Kitti, the Unstoppable Hex Machine

...and a rock feels no pain, and an island never cries...

On Simply Living
Purple
grittikitti
So... for the last week or so, I've been living. That's kind of it. Just getting by, working, playing, all that jazzile. It took rather a large burst of emotion to do it, but it seems as though I'm somewhere *near* content.

Strange, ey? I mean, I'm not *actually* content... if you reach contentment then your life may as well be over. Of course I have ambitions and dreams and things... but I'm not overly worried about things like work, or money (neither of which are going brilliantly, but somehow I don't seem to care as much) It may be because I've met someone who seems to accept me as me.
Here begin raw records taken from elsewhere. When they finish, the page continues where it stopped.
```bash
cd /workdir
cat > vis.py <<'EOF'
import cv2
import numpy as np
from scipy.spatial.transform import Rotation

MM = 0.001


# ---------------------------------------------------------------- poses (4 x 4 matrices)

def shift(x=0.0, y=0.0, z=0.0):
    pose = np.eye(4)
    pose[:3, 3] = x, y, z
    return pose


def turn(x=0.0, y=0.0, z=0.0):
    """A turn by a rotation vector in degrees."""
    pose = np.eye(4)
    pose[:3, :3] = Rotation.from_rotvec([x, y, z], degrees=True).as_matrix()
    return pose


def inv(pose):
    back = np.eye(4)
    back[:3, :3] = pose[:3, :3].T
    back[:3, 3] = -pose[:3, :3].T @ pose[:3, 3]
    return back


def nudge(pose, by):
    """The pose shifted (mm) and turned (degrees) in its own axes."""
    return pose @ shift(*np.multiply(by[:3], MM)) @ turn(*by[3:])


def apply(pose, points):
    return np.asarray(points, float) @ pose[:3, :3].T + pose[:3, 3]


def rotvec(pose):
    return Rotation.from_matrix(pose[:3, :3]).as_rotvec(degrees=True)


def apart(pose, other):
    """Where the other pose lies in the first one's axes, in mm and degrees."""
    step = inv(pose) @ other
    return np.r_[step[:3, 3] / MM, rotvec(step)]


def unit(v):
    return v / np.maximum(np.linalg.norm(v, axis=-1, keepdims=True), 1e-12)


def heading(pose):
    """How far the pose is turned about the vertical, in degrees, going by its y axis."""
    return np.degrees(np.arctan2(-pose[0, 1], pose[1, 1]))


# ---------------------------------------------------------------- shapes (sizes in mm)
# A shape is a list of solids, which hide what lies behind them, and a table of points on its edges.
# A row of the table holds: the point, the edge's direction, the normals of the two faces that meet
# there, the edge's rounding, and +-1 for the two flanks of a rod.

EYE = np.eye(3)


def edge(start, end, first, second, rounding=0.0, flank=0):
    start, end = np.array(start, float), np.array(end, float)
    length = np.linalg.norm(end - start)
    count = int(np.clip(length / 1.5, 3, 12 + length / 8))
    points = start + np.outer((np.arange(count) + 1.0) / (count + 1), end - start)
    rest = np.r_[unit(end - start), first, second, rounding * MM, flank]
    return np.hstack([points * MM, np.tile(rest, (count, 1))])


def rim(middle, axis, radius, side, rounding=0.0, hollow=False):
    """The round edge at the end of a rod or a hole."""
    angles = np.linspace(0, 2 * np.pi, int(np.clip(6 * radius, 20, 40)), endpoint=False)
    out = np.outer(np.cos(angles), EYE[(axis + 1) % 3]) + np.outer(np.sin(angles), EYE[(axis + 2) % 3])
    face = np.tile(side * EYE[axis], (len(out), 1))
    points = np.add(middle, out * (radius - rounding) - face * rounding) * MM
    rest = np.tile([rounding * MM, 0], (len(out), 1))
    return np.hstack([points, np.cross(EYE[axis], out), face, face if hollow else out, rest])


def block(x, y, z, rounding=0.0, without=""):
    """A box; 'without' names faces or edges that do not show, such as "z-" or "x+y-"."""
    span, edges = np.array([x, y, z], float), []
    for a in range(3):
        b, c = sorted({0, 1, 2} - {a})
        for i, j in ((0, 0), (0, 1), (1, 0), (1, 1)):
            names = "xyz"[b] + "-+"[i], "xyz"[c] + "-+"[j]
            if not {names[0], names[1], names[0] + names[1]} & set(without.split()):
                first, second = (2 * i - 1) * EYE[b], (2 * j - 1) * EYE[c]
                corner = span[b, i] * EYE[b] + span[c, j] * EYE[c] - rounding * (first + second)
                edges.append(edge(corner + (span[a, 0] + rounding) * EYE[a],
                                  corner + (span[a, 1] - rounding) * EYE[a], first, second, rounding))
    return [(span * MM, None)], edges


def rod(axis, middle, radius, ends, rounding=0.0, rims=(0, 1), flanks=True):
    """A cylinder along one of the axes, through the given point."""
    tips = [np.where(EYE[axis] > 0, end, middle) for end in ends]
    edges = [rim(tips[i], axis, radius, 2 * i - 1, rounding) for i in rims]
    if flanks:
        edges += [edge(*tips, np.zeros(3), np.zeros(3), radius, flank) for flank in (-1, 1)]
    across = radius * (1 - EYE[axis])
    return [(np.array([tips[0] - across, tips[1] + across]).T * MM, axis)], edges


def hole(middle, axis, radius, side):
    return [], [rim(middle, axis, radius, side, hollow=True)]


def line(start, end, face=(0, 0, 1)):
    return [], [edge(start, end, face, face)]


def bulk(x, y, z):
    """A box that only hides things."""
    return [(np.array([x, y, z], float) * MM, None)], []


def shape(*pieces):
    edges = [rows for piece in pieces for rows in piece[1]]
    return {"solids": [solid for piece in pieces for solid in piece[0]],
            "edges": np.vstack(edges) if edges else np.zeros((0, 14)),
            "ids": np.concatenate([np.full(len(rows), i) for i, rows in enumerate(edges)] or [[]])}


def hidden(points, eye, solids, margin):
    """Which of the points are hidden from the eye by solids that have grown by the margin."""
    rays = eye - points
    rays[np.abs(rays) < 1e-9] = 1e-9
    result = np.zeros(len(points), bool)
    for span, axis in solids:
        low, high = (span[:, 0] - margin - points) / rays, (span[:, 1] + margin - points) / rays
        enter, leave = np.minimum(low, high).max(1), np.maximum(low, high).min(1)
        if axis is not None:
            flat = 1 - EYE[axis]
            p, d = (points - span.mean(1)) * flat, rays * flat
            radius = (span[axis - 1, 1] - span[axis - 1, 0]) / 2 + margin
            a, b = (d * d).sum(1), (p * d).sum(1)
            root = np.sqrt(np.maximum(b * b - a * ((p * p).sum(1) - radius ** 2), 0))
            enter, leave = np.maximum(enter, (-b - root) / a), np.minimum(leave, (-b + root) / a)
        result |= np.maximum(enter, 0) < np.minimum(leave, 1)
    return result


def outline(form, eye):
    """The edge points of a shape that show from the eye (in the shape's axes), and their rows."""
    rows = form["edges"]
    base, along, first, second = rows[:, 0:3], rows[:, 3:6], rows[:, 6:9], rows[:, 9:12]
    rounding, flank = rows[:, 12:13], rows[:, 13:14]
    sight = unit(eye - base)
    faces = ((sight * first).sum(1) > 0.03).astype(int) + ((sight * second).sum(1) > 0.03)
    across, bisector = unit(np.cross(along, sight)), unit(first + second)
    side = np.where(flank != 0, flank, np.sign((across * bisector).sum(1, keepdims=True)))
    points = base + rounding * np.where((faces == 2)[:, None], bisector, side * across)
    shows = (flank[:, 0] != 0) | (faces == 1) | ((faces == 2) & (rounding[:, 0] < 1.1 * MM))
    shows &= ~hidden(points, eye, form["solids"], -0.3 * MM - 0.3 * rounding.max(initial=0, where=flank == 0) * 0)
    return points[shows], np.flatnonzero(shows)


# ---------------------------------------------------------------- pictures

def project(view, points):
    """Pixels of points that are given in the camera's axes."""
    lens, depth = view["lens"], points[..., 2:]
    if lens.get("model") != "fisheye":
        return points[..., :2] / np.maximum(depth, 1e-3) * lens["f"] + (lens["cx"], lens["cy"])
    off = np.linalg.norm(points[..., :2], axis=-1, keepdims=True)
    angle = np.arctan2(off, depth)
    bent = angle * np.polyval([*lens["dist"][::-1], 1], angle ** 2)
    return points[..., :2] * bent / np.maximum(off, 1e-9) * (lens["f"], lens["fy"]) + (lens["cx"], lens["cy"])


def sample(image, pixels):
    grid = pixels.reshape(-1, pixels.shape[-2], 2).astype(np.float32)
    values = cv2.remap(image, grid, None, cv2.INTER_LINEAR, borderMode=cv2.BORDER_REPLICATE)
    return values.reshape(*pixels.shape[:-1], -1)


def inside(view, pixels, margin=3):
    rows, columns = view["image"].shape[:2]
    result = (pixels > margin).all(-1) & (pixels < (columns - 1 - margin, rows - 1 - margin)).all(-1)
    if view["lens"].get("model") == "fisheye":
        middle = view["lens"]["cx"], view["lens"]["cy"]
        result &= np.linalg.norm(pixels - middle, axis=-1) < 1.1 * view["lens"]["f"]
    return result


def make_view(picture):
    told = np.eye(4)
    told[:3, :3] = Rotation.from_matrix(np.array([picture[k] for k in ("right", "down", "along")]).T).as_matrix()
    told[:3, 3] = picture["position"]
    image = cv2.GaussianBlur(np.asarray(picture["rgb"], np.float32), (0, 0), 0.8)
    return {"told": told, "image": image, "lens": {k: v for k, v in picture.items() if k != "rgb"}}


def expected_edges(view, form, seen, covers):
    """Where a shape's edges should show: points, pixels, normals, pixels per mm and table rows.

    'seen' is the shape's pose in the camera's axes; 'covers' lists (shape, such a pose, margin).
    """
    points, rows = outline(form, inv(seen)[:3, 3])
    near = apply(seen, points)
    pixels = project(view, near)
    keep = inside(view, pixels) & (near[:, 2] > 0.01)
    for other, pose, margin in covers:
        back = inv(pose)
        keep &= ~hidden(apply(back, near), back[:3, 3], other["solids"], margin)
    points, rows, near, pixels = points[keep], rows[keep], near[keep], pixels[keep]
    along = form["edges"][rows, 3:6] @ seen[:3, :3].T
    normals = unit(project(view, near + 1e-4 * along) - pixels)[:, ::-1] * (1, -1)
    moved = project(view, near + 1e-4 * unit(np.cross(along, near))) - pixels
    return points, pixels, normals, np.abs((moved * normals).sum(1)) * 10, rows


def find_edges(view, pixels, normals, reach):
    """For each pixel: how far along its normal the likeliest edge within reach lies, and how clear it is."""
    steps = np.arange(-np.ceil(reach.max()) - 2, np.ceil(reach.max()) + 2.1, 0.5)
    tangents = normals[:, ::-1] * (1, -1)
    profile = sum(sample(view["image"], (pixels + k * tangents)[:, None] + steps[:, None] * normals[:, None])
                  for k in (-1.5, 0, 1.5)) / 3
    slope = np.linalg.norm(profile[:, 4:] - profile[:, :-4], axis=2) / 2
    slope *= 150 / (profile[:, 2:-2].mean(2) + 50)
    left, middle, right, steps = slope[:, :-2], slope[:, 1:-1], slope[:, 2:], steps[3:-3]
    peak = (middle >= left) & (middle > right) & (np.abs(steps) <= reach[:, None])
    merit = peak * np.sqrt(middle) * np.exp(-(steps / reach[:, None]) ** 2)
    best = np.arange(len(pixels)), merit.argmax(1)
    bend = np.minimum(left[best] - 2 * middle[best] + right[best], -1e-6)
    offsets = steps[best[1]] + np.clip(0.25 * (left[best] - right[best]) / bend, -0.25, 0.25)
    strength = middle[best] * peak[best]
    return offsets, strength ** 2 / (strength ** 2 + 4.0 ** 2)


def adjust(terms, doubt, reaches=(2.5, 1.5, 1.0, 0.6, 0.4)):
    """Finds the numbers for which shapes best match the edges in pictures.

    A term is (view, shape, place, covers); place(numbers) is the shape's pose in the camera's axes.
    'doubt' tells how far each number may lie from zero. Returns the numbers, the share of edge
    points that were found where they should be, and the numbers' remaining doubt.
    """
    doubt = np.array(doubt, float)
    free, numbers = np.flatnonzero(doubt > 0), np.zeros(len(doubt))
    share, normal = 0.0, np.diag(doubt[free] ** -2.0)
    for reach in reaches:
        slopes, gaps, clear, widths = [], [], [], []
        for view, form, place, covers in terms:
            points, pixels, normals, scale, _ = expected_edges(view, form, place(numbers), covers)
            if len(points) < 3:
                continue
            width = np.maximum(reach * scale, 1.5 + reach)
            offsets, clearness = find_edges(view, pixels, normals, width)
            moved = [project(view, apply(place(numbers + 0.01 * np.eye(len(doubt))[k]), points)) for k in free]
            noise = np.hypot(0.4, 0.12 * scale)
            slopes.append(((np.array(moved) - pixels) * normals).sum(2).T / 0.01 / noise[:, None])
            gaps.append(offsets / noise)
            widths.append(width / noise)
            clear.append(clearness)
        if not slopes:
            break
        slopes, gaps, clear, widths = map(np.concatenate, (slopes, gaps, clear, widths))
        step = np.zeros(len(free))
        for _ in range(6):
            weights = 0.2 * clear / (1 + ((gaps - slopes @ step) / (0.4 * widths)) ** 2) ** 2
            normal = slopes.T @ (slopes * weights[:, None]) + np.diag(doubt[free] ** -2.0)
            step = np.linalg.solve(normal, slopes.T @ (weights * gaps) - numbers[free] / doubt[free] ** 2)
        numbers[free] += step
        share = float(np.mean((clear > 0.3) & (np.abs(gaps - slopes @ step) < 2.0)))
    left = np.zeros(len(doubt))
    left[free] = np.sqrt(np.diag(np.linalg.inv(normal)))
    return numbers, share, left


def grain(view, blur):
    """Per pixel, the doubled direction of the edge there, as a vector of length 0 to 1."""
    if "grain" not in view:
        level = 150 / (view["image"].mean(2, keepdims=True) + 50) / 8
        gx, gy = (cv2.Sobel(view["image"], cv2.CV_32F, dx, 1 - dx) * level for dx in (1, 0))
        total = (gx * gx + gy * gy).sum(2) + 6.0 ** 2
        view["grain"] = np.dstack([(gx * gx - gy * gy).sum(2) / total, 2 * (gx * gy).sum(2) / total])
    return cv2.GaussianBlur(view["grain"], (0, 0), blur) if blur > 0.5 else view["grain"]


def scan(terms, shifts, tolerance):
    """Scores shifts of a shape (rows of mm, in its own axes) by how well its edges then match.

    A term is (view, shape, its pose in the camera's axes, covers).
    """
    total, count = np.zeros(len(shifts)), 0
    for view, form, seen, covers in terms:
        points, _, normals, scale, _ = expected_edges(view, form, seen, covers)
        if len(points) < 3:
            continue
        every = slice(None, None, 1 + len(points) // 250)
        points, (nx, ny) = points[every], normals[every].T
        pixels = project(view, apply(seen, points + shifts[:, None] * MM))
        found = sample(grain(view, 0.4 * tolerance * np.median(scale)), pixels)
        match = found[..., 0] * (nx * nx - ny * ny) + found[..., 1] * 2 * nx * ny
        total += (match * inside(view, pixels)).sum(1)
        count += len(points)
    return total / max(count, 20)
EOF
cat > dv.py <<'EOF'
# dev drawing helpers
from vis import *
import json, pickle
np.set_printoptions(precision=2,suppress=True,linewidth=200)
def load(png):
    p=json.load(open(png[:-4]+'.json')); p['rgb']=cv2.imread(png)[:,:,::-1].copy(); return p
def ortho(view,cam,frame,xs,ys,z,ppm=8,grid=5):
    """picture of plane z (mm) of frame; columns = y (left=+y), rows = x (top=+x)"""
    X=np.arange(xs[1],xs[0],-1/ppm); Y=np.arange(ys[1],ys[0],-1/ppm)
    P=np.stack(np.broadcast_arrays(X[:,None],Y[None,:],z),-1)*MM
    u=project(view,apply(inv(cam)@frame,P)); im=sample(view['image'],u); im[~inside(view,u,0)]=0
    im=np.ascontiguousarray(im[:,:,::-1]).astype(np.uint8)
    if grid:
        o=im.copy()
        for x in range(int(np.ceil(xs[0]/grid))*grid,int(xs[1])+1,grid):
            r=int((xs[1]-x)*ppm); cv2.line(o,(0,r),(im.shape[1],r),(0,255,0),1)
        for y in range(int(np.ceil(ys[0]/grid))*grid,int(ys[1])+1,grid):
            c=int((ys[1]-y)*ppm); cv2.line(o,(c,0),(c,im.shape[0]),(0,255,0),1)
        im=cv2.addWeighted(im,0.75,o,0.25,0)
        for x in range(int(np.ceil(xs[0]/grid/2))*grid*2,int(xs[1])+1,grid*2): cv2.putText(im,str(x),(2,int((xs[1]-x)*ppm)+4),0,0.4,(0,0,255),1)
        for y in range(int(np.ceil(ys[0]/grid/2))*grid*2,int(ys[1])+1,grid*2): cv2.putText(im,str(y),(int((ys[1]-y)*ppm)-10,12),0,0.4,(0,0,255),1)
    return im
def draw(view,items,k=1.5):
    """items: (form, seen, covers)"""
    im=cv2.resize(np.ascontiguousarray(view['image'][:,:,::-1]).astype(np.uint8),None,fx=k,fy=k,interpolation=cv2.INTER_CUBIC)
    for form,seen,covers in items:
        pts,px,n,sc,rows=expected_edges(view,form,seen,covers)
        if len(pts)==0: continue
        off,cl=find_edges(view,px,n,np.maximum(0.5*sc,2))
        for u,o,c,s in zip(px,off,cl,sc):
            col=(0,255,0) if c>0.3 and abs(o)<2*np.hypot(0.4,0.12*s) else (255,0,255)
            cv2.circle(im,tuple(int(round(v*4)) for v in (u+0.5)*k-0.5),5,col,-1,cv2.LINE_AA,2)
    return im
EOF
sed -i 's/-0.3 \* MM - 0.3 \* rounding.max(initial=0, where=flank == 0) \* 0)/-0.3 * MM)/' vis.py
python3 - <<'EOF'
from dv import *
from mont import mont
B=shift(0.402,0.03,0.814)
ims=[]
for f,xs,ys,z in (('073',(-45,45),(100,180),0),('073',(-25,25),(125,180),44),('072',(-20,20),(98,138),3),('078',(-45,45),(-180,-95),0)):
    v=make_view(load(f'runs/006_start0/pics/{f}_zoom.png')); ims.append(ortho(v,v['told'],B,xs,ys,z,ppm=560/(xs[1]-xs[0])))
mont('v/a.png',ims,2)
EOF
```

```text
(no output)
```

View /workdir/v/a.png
He may be crazy, but I'm not overly worried about that either.

for some weird reason I've got into the habit of just being alive: Taking opportunities when they arise and going from day to day, hour to hour.. just being me. When emotion gets the better of me, I meditate. I've also stopped worrying about my dependance of alcohol. The doctors all say there's nothing wrong with me - not enough to warrant a referral to a proper psychologist anyway, and phsyically they say I'm fine. So why the hell should I worry? I always used to say I just wanted to live life to the fullest (or die trying)... that was when I was 16. Guess I'm back again.

I've also taken a more voyeuristic approach to the stress of this beautiful city, rather than being emmersed in it like I used to be. I'm stay away from the BDSM scene for a while, too... I never really realised it before but being a young person in a community mainly composed of the over 40s can earn you a fuck of a lot of patronising bullshit. I guess I just let it wash over me before, and the flood has only just caught up to me.

Tomorrow, I get to see my family. More and more, I'm finding myself wanting to be with them. When I left, all I wanted to do was get as far away as possible and not until very recently have I wanted to go back at all. We'll see how that little slice of pie pans out.